WSO also measures average hours worked per week. The top firm in that metric was New York-based Greentech Capital Advisors, at an astounding 86.3 hours. Employees at 10 firms report working more than 80 hours in a given week.

“We have a very large data set, especially for banking,” Curtis says, pointing out that WSO also compiles private equity, hedge fund, and other data. “Some of the really interesting things that I think are useful to candidates looking at these firms, you can look at the intern offer rates, and that’s a super useful graph: It helps you know where to go if you’re deciding between two similar banks.
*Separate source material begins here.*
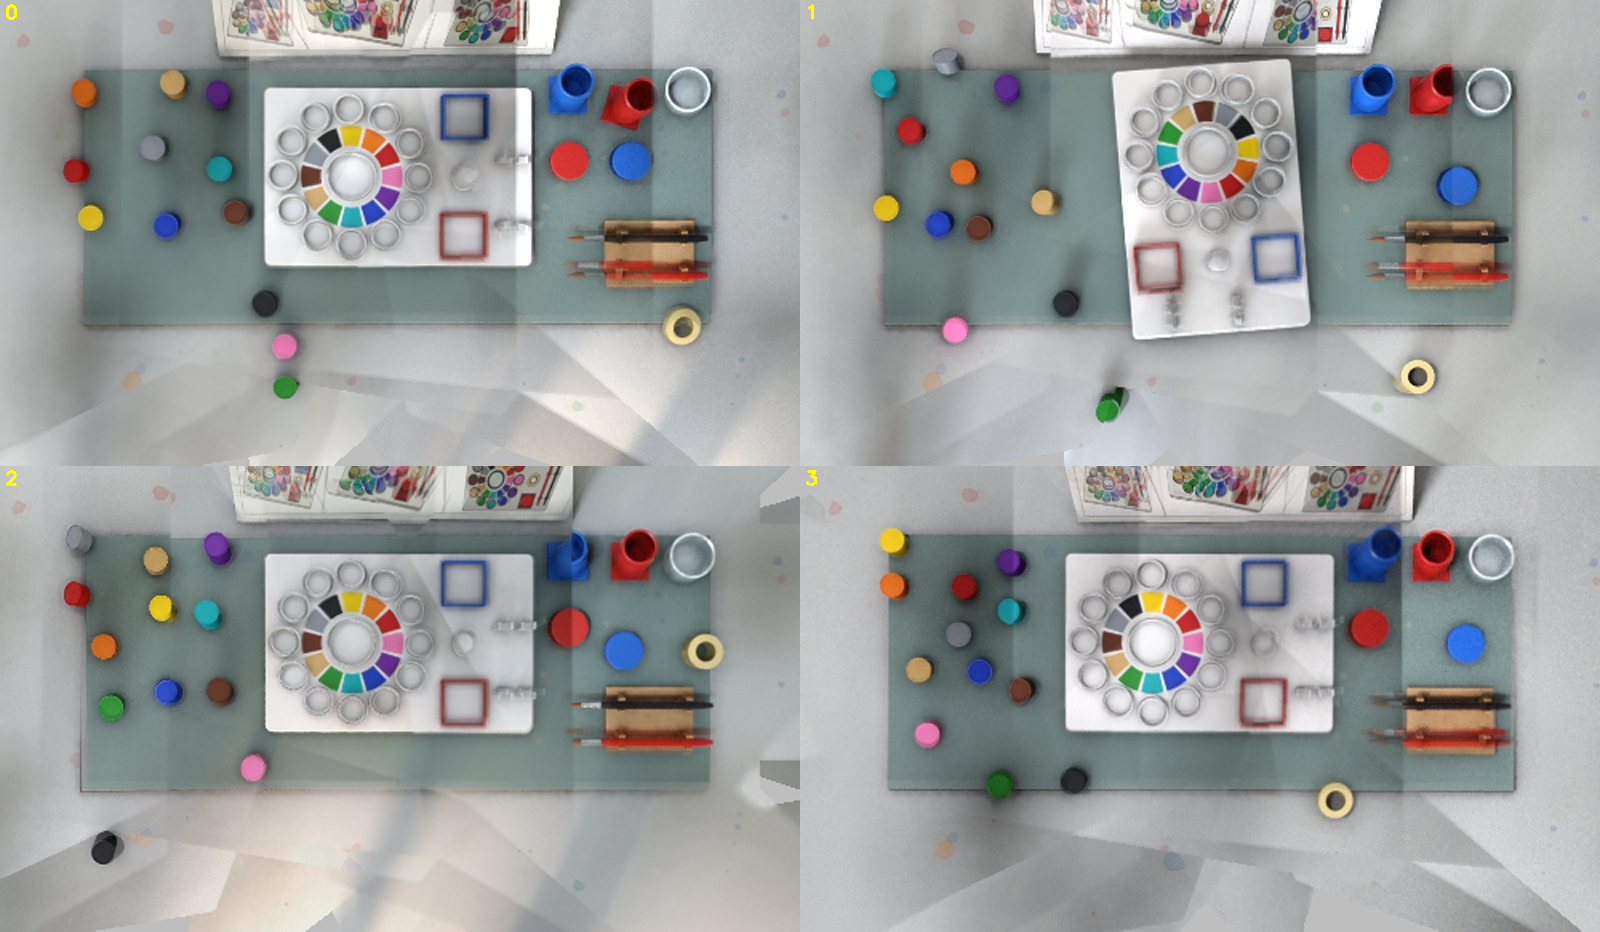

Say you’re mulling internship offers from Credit Suisse and Rothschild or Evercore of Greenhill — you can see that the boutique has a high rate of hiring its interns, and that push you to go with the boutique.

ABOUT THAT PERCENTILE THING … 

“But we also have loads of data that allows you to dive into any one of the specific companies and actually look at the reviews and look at the interviews and look at the compensation data that kind of makes up these graphs.”

A word about the report’s somewhat unusual methodology. WSO compiles data (from 47,362 total submissions and counting) and ranks banks by percentile using Bayesian probability, so each chart — with a few exceptions, such as actual compensation figures and percentage of interns who are hired to full-time positions — shows the same series of 30 percentages in descending order. For example, Credit Suisse ranked third in Overall Employee Satisfaction at 95.2%, while Wells Fargo ranked third in Professional Growth Opportunities at an identical 95.2%. How is this possible? As Curtis explains, percentiles simply show where a company ranks out of a certain number of companies — in this case, 63. “When we ask an employee a certain question, banks get different scores based on these responses — but that doesn’t change the total number of banks involved in the dataset.”

Curtis says in the example above, where Credit Suisse and Wells Fargo both landed No. 3 on separate metrics but got equal scores, “the reason the percentiles are exactly the same is because for that specific metric, they were both ranked No. 3 out of 63 total firms — in this case the percentile formula is (63 – 3)/63. Another way to look at it: The average score of metric 1, Overall Employee Satisfaction, is 3.6 stars. If a company gets one 5-star review on that metric, “we don’t want to rank that ahead of a company with 10 reviews and an average ranking of 4.9 stars,” Curtis says.

Why do it this way? “The Bayesian stuff,” he continues, “is just a way to deal with companies where there are only a few observations. So, what Bayesian stats allows you to do is pull the companies with less reviews closer to the average of the entire group, so that as more votes come in they are pulled more toward their actual average and away from group average. (This gives you) higher confidence that the score is a true reflection versus just one or two votes (and) prevents companies with only a few great or bad reviews from ranking above or below companies with many great or bad reviews.”